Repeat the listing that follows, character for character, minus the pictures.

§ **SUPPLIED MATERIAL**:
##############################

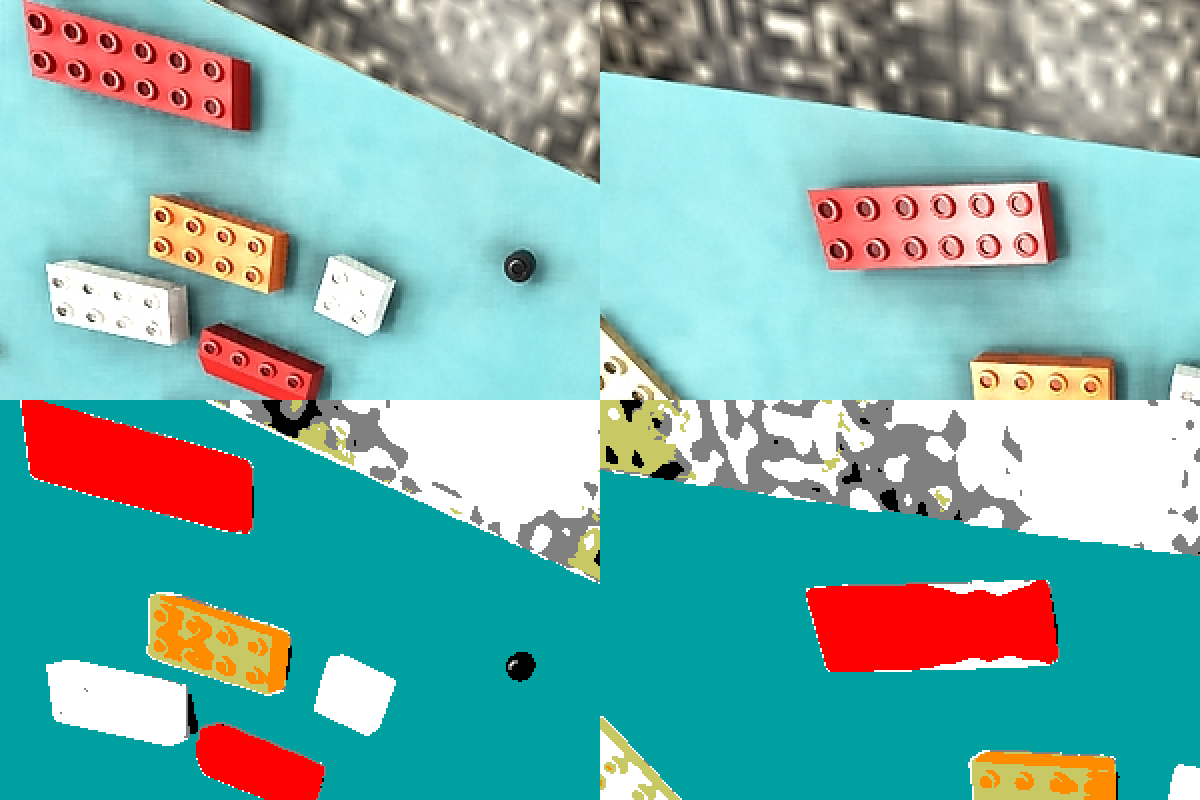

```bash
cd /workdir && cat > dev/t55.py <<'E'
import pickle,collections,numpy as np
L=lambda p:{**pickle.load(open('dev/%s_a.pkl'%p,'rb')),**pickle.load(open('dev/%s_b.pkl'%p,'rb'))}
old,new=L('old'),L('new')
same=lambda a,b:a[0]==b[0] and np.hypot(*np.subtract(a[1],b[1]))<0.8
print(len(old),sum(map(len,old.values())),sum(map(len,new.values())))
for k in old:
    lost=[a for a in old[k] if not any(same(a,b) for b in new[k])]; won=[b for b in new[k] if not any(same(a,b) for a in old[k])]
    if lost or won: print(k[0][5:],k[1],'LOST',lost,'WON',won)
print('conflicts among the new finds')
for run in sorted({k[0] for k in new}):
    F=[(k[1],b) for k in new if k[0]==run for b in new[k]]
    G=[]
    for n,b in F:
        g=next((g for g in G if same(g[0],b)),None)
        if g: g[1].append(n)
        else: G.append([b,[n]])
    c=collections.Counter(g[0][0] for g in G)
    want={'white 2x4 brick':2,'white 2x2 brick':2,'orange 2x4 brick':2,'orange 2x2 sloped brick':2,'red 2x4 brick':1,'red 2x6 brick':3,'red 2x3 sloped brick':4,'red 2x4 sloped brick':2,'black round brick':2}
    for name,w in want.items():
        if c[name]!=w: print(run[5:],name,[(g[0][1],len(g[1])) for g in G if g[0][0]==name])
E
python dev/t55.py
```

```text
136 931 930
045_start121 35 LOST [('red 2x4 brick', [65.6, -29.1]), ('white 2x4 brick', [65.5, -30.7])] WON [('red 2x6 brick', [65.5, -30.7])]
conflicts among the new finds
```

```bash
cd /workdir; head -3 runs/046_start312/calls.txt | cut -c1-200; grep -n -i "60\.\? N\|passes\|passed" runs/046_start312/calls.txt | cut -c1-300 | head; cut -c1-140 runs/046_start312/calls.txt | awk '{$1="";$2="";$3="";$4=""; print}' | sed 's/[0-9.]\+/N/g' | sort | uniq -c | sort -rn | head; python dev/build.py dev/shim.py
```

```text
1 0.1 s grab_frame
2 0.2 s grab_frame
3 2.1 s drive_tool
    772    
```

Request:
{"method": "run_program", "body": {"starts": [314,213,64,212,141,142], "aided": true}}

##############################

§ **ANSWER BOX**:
```bash
cd /workdir && cat > dev/t55.py <<'E'
import pickle,collections,numpy as np
L=lambda p:{**pickle.load(open('dev/%s_a.pkl'%p,'rb')),**pickle.load(open('dev/%s_b.pkl'%p,'rb'))}
old,new=L('old'),L('new')
same=lambda a,b:a[0]==b[0] and np.hypot(*np.subtract(a[1],b[1]))<0.8
print(len(old),sum(map(len,old.values())),sum(map(len,new.values())))
for k in old:
    lost=[a for a in old[k] if not any(same(a,b) for b in new[k])]; won=[b for b in new[k] if not any(same(a,b) for a in old[k])]
    if lost or won: print(k[0][5:],k[1],'LOST',lost,'WON',won)
print('conflicts among the new finds')
for run in sorted({k[0] for k in new}):
    F=[(k[1],b) for k in new if k[0]==run for b in new[k]]
    G=[]
    for n,b in F:
        g=next((g for g in G if same(g[0],b)),None)
        if g: g[1].append(n)
        else: G.append([b,[n]])
    c=collections.Counter(g[0][0] for g in G)
    want={'white 2x4 brick':2,'white 2x2 brick':2,'orange 2x4 brick':2,'orange 2x2 sloped brick':2,'red 2x4 brick':1,'red 2x6 brick':3,'red 2x3 sloped brick':4,'red 2x4 sloped brick':2,'black round brick':2}
    for name,w in want.items():
        if c[name]!=w: print(run[5:],name,[(g[0][1],len(g[1])) for g in G if g[0][0]==name])
E
python dev/t55.py
```

```text
136 931 930
045_start121 35 LOST [('red 2x4 brick', [65.6, -29.1]), ('white 2x4 brick', [65.5, -30.7])] WON [('red 2x6 brick', [65.5, -30.7])]
conflicts among the new finds
```

```bash
cd /workdir; head -3 runs/046_start312/calls.txt | cut -c1-200; grep -n -i "60\.\? N\|passes\|passed" runs/046_start312/calls.txt | cut -c1-300 | head; cut -c1-140 runs/046_start312/calls.txt | awk '{$1="";$2="";$3="";$4=""; print}' | sed 's/[0-9.]\+/N/g' | sort | uniq -c | sort -rn | head; python dev/build.py dev/shim.py
```

```text
1 0.1 s grab_frame
2 0.2 s grab_frame
3 2.1 s drive_tool
    772    
```

Request:
{"method": "run_program", "body": {"starts": [314,213,64,212,141,142], "aided": true}}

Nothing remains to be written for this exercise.